ア 本願発明の「炭水化物」について、本願明細書に「『炭水化物』なる用語には、典型的には1から40成分糖を含む、一又は複数の単糖類、オリゴ糖及び多糖類、又はそのような糖の混合物を含む。適切な炭水化物は、ヒト、動物又は植物由来から、又は組換え的に発現され、又は生物工学的に発現されたタンパク質から誘導されうる。炭水化物を調製するための適切な合成方法は、有機合成、及び多糖類の完全な又は部分的な加水分解又は分解を含む。例は、デキストランの部分的酸加水分解により調製された(ここではグルコースラダーとも称される)オリゴ糖を含む。オリゴ糖を合成する他の方法は当業者に知られているであろう(・・・)。 例えばヒト血漿から調製されるN-グリカン類のような、糖タンパク質及び糖脂質から誘導されるものを含むグリカン類(例えばN-グリカン類)は、本発明で使用することができる炭水化物の更なる例である。」(【0012】?【0014】)と記載されている。
してみれば、引用発明の「グリカン又はグリカン混合物(例えば、グリカン調整物)」は、本願発明の「炭水化物」に相当する。

イ α-ピコリンは2-メチルピリジンの慣用名であり、引用発明の「α-ピコリンボラン」は、本願発明の「2-ピコリンボラン(2-PB)」に相当する。
また、本願発明の「還元的アミノ化」の反応について、本願明細書には「標識化剤及び2-PBとの炭水化物の反応は、任意の適切な長さの時間の間、任意の適切な反応温度で実施されうる。・・・好ましくは、反応はワンポットで実施される。反応は、水、DMSO、(氷)酢酸、アセトニトリル、エタノール、又は上記の一又は複数の混合物を含む、任意の適切な溶媒中で実施されうる。反応は水性又は無水条件下で実施することができる。」(【0026】?【0029】)と記載されており、引用発明の「α-ピコリンボラン」は、少量の酢酸、メタノール及び/又は水の状態で使用することから、ある「濃度」で使用されるものである。

(2)してみれば,本願発明と引用発明とは、
(一致点)
「炭水化物の還元的アミノ化のための2-ピコリンボラン(2-PB)の使用であって、2-PBのある濃度での使用。
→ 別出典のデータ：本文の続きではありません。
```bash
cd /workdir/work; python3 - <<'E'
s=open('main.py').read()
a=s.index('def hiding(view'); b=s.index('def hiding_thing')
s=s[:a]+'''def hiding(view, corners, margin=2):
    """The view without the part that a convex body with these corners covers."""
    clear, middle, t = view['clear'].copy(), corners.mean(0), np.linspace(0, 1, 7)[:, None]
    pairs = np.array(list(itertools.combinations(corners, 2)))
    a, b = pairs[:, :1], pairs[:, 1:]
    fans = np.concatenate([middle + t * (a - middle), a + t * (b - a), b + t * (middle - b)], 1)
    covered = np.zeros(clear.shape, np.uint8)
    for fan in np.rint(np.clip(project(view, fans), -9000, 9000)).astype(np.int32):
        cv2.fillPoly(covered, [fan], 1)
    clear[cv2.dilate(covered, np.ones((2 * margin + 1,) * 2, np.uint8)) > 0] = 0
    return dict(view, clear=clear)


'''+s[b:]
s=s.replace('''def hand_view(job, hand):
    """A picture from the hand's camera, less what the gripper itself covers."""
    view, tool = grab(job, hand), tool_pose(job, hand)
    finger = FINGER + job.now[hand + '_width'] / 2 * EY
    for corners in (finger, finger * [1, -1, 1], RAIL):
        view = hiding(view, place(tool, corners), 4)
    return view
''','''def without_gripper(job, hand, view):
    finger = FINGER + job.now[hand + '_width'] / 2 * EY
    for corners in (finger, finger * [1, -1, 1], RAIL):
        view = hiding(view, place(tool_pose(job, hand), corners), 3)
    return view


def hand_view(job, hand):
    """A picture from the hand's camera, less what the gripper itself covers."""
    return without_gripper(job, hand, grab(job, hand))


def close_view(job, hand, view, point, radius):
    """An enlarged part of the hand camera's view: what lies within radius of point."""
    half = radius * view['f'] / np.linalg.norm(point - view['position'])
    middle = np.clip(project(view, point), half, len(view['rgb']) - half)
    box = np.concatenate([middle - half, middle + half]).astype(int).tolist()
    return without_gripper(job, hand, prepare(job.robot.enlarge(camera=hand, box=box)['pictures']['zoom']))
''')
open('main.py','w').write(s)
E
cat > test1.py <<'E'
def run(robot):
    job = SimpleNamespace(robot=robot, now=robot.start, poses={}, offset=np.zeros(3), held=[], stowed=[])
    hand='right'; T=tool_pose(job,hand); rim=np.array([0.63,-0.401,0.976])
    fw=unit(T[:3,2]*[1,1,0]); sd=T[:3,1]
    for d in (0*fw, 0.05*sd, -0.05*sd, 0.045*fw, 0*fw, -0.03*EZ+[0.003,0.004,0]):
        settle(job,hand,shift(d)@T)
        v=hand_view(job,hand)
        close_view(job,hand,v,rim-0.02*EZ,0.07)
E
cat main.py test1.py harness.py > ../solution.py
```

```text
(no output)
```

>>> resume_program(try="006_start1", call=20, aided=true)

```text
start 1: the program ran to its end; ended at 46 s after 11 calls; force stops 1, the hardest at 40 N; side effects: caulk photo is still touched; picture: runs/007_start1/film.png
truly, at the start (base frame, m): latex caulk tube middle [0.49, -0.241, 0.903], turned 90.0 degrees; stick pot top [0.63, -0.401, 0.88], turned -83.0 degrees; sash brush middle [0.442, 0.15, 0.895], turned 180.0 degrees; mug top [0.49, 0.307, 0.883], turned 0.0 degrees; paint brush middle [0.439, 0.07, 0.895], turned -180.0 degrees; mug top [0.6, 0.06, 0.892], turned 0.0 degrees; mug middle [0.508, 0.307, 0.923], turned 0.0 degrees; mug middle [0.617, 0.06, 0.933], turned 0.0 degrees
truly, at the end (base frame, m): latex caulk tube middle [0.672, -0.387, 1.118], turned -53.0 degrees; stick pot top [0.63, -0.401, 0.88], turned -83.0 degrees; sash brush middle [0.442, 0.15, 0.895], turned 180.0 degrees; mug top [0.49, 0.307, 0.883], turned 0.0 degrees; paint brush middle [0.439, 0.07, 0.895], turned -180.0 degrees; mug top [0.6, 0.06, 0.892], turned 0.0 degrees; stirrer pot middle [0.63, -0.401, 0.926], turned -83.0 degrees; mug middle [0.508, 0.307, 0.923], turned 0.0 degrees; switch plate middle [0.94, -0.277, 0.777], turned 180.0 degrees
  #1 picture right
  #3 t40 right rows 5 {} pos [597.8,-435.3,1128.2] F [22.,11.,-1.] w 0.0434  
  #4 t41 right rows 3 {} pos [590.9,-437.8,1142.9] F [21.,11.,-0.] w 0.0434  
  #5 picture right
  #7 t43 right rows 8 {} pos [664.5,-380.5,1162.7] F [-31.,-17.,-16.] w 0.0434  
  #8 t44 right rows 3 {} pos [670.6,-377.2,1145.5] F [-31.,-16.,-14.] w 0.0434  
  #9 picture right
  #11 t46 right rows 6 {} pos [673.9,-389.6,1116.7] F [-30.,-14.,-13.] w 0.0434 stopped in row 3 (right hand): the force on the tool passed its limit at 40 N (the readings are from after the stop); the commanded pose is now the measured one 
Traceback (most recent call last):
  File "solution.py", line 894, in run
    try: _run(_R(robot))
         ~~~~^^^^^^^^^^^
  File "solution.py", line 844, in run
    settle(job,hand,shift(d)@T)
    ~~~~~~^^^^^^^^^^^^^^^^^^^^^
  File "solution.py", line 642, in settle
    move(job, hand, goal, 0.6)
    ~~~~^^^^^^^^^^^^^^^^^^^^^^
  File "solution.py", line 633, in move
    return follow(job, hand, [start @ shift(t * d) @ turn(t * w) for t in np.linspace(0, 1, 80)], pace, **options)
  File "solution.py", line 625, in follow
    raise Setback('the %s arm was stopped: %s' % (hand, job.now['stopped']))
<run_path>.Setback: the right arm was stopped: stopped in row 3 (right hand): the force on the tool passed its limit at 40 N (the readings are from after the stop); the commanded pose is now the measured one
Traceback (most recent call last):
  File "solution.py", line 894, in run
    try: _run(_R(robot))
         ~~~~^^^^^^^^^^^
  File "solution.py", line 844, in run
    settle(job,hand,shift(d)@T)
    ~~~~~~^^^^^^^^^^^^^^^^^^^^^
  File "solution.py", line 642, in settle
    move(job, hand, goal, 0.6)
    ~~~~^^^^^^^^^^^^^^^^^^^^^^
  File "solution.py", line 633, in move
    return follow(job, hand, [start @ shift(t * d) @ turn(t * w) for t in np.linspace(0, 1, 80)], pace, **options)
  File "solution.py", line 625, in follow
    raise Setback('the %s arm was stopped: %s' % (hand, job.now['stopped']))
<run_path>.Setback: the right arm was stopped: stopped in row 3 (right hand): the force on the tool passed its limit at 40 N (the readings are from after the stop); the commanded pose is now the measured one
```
」
の点で一致し、以下の点で相違する。

(相違点)
2-PBの濃度ついて、本願発明は「炭水化物の匹敵する転換を得るのに必要とされるNaBH(OAc)_(3)又はNaBH_(3)CNの濃度よりも少ない」と特定されているのに対し、引用発明では、その濃度が不明である点。

2 当審の判断
(1)相違点について
ア 本願発明の「炭水化物の匹敵する転換を得るのに必要とされるNaBH(OAc)_(3)又はNaBH_(3)CNの濃度よりも少ない」ことの技術的意味を明確にする上で本願明細書を参照するに、本願明細書には「広く使用されている標識化技術は、還元的アミノ化によるオリゴ糖のアミン置換発色団又はフルオロフォアへのカップリングを含む。可逆反応において、炭水化物の開環型がアミン基と反応し、水を除去してシッフ塩基を形成する。第二の不可逆反応において、シッフ塩基が還元されて第二級アミンを形成する。この反応において最も広く使用されている還元剤はシアノ水素化ホウ素ナトリウム(NaBH_(3)CN)である。・・・。代替の還元剤であるトリアセトキシ水素化ホウ素ナトリウム(NaBH(OAc)_(3))が、・・・。本発明は、炭水化物の還元的アミノ化のための2-ピコリンボラン(2-PB)の使用を提供することにより上記及び他の不具合に取り組んでいる。驚いたことに、本発明者は、2-PBが炭水化物の標識化のための還元的アミノ化試薬として特に有効かつ有用であることを見出した。よって、本発明は、炭化水素(当審注:「炭水化物」誤記と認められる)を標識化する方法であって、2-PBの存在下で炭水化物を標識化剤と接触させ、標識された炭水化物を製造することを含む方法をまた提供する。」と記載されており、本願発明の「炭水化物の」「転換」とは、炭水化物が還元剤のもと標識化剤と還元的アミノ化反応することといえる。そして、本願発明の「NaBH(OAc)_(3)又はNaBH_(3)CN」は、その還元剤として従来用いられていたものである。
してみれば、2-PBの濃度ついて、本願発明で「炭水化物の匹敵する転換を得るのに必要とされるNaBH(OAc)_(3)又はNaBH_(3)CNの濃度よりも少ない」と特定している技術的意味は、炭水化物を標識化剤と還元的アミノ化反応させる際に、還元剤として従来用いられていたNaBH(OAc)_(3)又はNaBH_(3)CNを用いた時と同等の(匹敵する)反応を起こさせるための2-PBの濃度が、その時のNaBH(OAc)_(3)又はNaBH_(3)CNの濃度より少なくてもよいことを特定したものといえる。
引用発明は、還元剤としてα-ピコリンボラン(2-PB)を使用する発明であるが、引用例1の上記摘記(1-イ)には、還元剤としてNaBH(OAc)_(3)又はNaBH_(3)CNを用いることも記載されており、還元剤として2-PBを用いる際にその濃度はNaBH(OAc)_(3)又はNaBH_(3)CNの濃度より多くなるか少なくなるかのどちらかとなるものであり、従来より、還元剤として2-PBを用いる際にNaBH(OAc)_(3)又はNaBH_(3)CNの濃度より多くなければならないという技術常識もないため、用いる標識化剤、その他の反応条件等を考慮して、2-PBの濃度ついて「炭水化物の匹敵する転換を得るのに必要とされるNaBH(OAc)_(3)又はNaBH_(3)CNの濃度よりも少な」くしてみようとすることは当業者が容易になし得たことといわざるを得ない。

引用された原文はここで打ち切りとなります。